Kelak terpisah satu antara lain terlepas dari janji
palsu lambang koherensi sesama kerabat.
Untuk tetap menemani meski kesenangan dibawah nuansa
hedonis pesta-pora dan gejolak bergengsi.
Telah beranjak bertolak melarikan diri pergi, berakhir
teralienasi sebatas masa berlalu tak seberapa syahdu dalam benak memori.
Hal esensi kepada substansi keindahan yang terbayang
alami, tetap bertahan hidup merasuki kehematan diri, terlepas jauh rasa kemauan
gengsi.
Tidak sampai dipenghujung buntu disitu, namun terdapat
banyak perihal godaan.
Menarik sendi terdalam dorongan dalam menekan sebegitu
deras untuk meraih apa yang merupakan pemuas hedonis sesuai dengan kondisi
kupunya setiap masa itu ada yang sedang tersinggahi.
Tetapi kubermohon kepada yang kuasa, agar menguatkan
penopang tameng akan wujud keinginan nilai budaya selalu bersyukur.

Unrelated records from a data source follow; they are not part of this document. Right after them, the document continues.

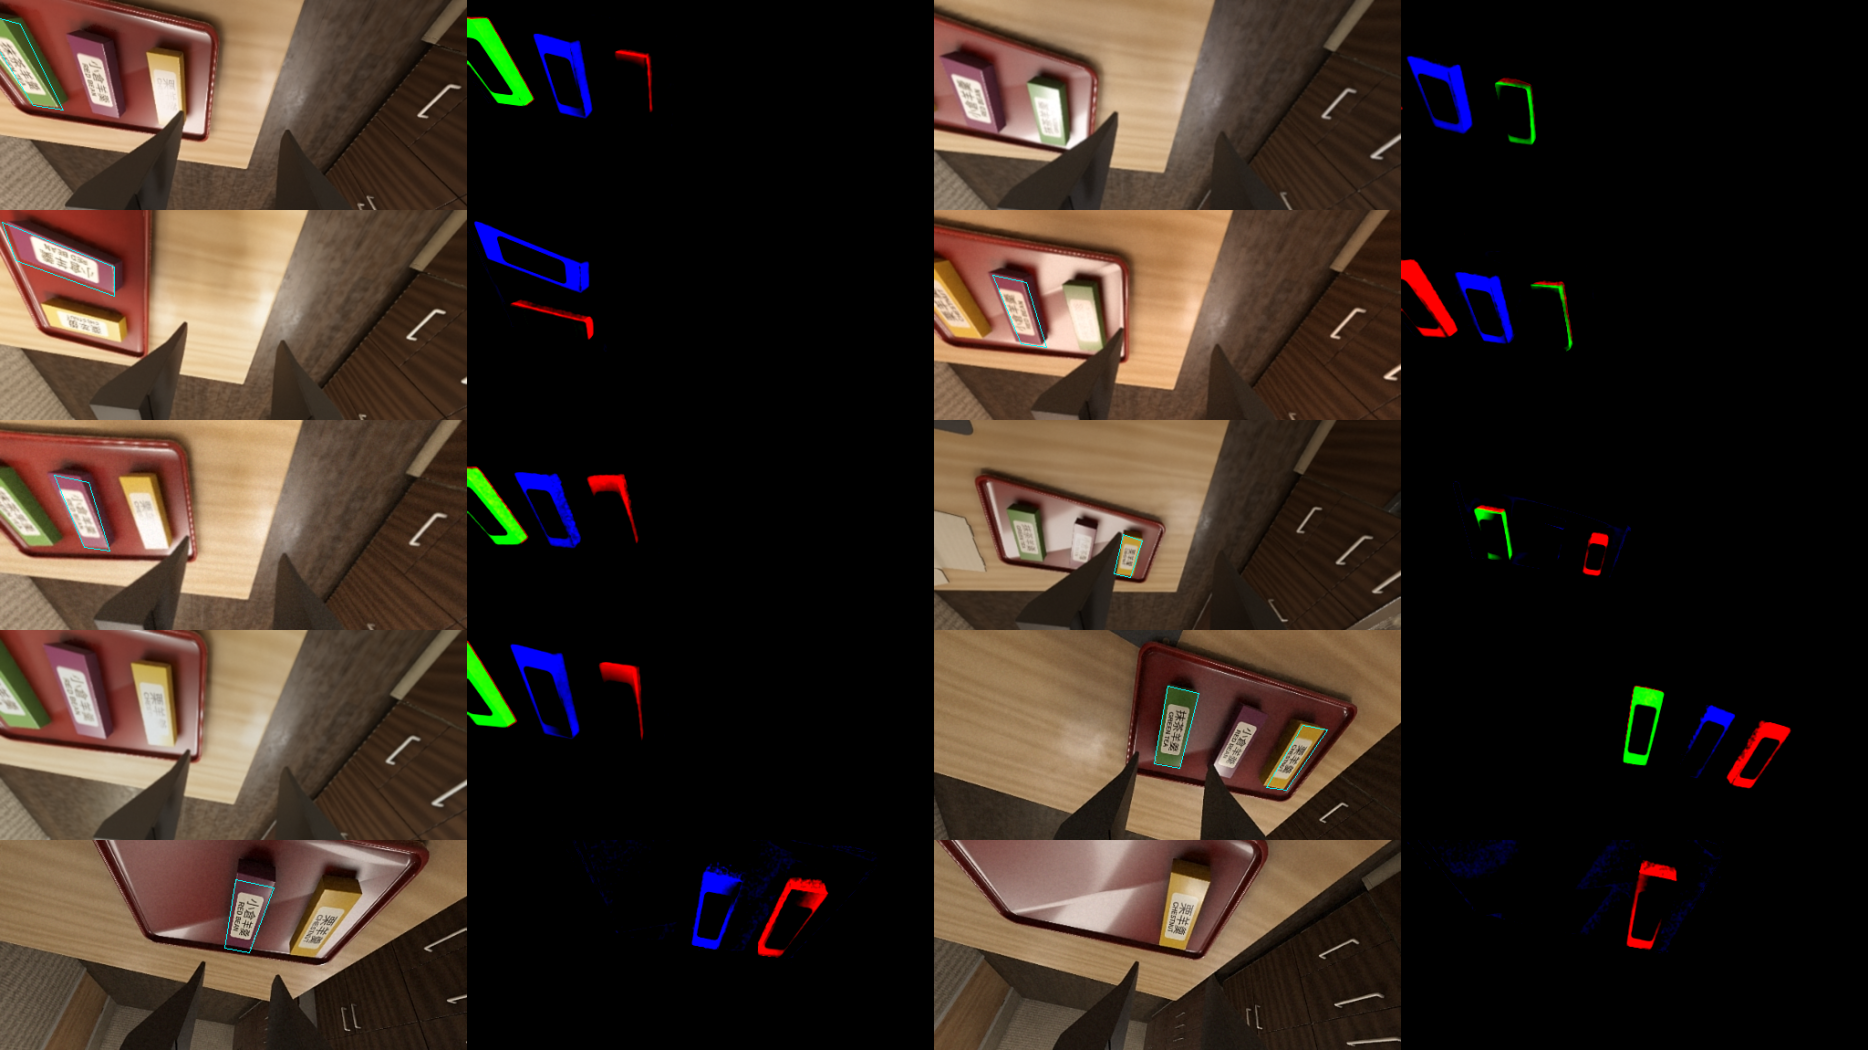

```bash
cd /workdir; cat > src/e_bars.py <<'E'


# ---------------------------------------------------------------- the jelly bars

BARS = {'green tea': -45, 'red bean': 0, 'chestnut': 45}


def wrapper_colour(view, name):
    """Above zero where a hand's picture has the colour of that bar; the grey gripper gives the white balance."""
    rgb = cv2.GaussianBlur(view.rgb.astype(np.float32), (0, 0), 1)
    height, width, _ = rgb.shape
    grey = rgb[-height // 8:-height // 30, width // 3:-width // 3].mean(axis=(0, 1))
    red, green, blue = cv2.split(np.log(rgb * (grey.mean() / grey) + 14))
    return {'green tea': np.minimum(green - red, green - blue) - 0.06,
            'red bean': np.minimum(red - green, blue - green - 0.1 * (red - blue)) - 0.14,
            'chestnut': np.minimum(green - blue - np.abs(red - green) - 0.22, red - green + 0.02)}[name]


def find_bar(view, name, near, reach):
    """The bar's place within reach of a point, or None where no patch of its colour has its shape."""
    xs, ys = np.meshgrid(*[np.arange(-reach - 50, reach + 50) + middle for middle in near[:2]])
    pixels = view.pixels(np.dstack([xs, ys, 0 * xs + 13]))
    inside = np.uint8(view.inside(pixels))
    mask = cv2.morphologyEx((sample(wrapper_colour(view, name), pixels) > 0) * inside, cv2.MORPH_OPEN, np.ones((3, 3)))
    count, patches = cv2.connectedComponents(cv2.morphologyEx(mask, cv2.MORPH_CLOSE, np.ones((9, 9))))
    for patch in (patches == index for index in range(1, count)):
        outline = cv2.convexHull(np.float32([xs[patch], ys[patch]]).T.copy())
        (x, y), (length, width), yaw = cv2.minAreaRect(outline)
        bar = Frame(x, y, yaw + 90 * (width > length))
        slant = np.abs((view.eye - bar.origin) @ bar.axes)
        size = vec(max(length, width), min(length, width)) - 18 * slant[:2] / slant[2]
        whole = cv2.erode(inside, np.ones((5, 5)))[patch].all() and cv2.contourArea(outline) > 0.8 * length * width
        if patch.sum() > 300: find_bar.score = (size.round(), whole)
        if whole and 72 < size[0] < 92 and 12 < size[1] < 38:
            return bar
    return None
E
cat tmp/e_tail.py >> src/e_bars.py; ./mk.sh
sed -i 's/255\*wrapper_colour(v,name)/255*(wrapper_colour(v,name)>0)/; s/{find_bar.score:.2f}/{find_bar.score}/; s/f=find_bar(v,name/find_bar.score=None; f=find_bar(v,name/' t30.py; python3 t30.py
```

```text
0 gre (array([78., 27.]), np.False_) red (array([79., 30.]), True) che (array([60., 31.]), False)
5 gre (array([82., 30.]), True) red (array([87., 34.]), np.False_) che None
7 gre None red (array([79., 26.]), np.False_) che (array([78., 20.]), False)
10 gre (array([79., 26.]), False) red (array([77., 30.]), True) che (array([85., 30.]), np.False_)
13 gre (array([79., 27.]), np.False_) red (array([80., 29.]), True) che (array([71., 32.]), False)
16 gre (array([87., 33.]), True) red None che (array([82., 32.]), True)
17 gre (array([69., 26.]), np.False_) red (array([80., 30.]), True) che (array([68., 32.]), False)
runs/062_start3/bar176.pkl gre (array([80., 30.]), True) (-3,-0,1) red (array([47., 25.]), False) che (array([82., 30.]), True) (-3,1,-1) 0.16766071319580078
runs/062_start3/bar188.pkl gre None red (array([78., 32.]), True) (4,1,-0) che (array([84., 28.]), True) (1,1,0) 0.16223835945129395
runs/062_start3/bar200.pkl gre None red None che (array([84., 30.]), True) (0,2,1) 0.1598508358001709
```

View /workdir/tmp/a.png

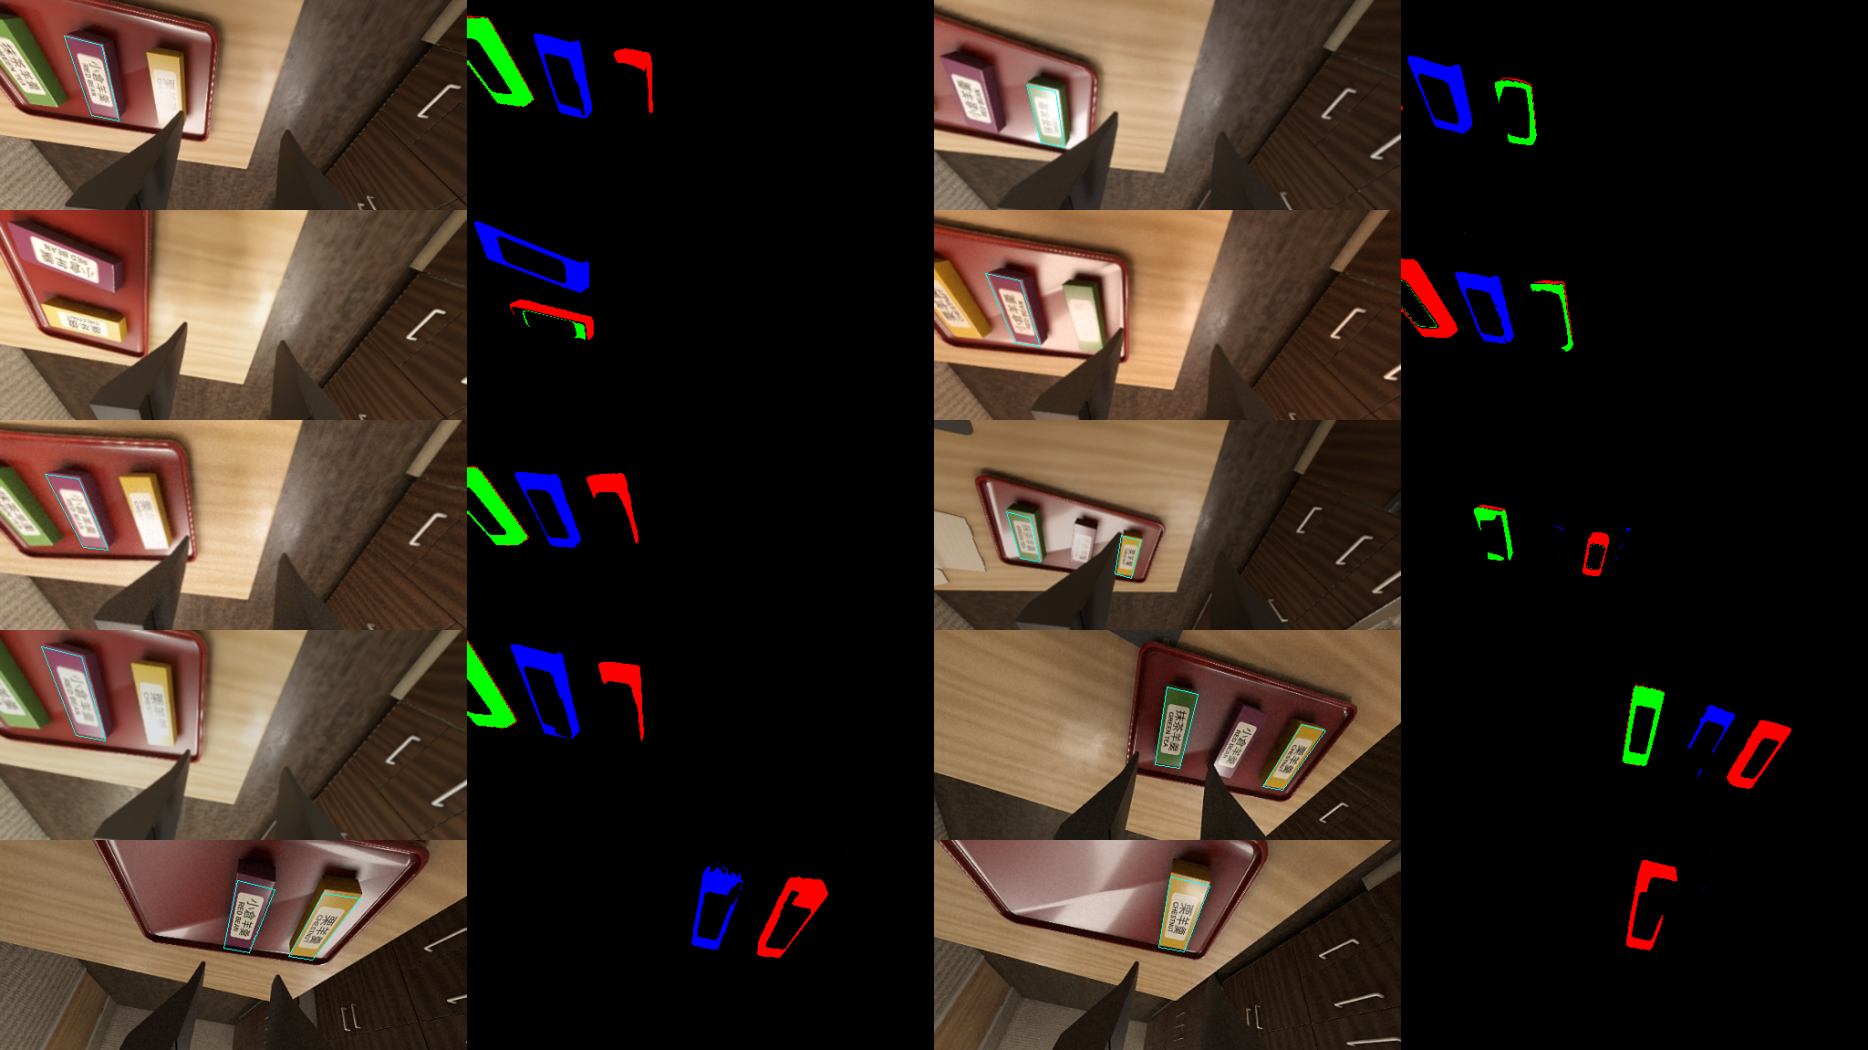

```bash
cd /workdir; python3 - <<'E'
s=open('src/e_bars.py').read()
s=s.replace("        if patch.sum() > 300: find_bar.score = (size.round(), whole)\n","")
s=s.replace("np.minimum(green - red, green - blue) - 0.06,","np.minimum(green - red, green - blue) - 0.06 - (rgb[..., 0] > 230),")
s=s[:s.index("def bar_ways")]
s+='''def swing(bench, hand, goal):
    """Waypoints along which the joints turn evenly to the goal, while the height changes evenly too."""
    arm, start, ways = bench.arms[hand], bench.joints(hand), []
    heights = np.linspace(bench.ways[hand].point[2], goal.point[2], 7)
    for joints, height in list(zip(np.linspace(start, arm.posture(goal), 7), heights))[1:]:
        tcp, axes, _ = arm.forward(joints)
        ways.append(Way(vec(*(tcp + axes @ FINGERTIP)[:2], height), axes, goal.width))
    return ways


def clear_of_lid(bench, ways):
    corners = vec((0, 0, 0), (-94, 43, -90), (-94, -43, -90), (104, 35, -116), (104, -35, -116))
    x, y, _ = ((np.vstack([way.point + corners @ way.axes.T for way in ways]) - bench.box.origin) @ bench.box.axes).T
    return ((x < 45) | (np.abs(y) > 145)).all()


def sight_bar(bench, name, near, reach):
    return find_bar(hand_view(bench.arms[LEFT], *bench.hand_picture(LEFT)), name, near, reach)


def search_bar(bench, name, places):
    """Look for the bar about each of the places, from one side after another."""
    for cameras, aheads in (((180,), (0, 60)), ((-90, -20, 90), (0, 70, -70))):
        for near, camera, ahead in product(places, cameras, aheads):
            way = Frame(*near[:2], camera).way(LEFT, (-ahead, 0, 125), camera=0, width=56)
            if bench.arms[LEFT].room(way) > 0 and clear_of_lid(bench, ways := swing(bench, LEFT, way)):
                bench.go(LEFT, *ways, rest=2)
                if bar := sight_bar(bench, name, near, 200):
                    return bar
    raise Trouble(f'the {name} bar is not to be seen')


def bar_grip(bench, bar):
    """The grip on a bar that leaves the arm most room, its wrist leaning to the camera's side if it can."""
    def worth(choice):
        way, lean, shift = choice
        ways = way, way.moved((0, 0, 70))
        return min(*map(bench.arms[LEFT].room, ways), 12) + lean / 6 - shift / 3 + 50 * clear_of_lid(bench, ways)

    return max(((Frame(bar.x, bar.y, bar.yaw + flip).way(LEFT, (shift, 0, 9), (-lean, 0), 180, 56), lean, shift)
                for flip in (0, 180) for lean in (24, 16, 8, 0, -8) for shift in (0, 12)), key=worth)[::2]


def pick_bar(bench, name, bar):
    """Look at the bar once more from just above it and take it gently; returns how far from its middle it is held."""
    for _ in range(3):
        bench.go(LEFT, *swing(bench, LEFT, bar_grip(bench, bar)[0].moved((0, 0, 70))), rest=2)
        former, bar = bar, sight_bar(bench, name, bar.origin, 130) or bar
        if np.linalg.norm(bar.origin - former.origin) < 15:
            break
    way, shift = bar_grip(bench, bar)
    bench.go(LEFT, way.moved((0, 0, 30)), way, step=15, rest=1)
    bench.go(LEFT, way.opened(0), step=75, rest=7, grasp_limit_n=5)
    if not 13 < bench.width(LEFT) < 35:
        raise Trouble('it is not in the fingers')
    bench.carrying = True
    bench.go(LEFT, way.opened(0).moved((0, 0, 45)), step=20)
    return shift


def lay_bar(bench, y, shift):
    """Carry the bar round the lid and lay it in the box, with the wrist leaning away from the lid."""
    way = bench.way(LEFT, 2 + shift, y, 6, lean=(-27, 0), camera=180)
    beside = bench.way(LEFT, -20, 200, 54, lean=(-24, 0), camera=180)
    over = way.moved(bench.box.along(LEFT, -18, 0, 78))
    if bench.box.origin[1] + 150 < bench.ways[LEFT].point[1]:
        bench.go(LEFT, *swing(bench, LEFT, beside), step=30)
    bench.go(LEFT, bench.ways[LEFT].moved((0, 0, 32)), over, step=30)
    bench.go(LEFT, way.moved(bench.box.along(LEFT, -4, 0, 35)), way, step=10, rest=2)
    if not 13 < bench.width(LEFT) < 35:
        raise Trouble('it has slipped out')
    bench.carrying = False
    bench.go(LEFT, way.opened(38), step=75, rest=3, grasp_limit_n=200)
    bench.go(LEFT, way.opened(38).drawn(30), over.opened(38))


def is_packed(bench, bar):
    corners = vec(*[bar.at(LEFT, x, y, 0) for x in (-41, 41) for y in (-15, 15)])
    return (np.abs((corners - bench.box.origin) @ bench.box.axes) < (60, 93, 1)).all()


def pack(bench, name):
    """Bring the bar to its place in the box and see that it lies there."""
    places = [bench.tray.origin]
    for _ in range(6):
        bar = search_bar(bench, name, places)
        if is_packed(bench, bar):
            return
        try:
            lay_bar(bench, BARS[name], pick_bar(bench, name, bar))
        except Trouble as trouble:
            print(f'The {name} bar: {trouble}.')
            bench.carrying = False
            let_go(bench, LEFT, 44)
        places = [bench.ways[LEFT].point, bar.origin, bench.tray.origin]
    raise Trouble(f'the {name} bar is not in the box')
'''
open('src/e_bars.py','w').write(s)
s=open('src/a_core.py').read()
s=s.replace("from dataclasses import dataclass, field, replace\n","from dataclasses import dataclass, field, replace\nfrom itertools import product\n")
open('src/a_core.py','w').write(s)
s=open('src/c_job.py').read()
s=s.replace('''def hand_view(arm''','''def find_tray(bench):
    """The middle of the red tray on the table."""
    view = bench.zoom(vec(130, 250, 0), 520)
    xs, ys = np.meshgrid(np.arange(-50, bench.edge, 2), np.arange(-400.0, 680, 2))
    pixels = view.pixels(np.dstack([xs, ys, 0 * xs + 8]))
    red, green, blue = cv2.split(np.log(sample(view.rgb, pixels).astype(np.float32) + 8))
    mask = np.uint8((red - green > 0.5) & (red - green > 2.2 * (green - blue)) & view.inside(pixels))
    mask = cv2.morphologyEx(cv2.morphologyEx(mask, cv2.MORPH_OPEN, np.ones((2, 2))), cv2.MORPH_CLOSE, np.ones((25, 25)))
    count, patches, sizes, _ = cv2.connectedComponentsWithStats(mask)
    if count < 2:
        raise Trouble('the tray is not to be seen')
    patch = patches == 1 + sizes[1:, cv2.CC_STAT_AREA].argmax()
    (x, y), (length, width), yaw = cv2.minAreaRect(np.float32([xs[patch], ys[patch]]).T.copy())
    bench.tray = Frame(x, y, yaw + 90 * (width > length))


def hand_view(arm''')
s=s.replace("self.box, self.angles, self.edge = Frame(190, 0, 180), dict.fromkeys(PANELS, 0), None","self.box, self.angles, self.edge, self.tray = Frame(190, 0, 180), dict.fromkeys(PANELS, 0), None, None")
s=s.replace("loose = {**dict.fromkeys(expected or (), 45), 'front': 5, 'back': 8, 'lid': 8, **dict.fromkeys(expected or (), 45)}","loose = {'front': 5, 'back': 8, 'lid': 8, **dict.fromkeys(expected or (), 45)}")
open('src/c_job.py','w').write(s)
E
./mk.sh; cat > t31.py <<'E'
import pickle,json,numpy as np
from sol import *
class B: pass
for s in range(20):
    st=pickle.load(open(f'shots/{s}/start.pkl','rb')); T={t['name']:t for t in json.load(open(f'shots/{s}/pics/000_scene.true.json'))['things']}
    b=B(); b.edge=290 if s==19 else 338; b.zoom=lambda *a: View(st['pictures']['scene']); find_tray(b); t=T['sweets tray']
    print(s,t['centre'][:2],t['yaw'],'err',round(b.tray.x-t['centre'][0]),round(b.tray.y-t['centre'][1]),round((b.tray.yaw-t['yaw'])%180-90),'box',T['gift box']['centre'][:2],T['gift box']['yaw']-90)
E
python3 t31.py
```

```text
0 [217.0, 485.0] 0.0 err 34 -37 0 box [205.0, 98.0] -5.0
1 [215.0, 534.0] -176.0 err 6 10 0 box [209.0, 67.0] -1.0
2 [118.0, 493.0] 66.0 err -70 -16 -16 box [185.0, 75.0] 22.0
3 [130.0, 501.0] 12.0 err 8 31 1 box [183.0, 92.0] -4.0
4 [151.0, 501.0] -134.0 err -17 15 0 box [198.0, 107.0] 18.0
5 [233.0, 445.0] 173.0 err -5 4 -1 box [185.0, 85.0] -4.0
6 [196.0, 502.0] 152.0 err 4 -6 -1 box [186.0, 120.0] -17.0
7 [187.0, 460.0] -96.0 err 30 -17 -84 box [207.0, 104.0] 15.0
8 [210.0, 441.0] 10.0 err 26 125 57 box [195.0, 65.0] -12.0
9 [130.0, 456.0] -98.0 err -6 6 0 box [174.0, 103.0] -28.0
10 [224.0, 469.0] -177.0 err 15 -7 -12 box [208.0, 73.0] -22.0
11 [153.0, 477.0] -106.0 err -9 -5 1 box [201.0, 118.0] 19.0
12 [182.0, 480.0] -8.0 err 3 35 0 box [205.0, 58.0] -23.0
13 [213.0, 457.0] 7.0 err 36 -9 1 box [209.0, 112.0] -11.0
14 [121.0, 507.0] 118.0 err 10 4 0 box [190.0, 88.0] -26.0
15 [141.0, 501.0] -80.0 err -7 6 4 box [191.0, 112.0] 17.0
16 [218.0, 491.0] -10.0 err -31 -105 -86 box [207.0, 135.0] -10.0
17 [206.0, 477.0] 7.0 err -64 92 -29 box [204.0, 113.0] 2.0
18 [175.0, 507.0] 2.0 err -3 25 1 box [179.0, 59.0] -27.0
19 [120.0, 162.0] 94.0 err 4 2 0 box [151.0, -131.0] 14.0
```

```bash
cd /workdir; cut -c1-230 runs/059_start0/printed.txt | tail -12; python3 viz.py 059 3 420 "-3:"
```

Terhadap pemberian seapa adanya hak pemilikan yang
dikau anugerahkan atas belas kasihmu.
Berkeinginan menjaga keutuhan silugu perilaku, laksana
kealamiahan berbuah kebahagiaan.
Walau tampak berkelimpahan duniawi tak seberapa besar
luas kenikmatan nafsu raga bagi sesaat sementara.
Namun abadi berkelanjutan akan pemenuh alas raga maupun
tervital yang bersemayam dalam roh mistis keberadaan dibelakang tubuh badaniku.
Tulisan puisi bebas ku pada tahun 2005.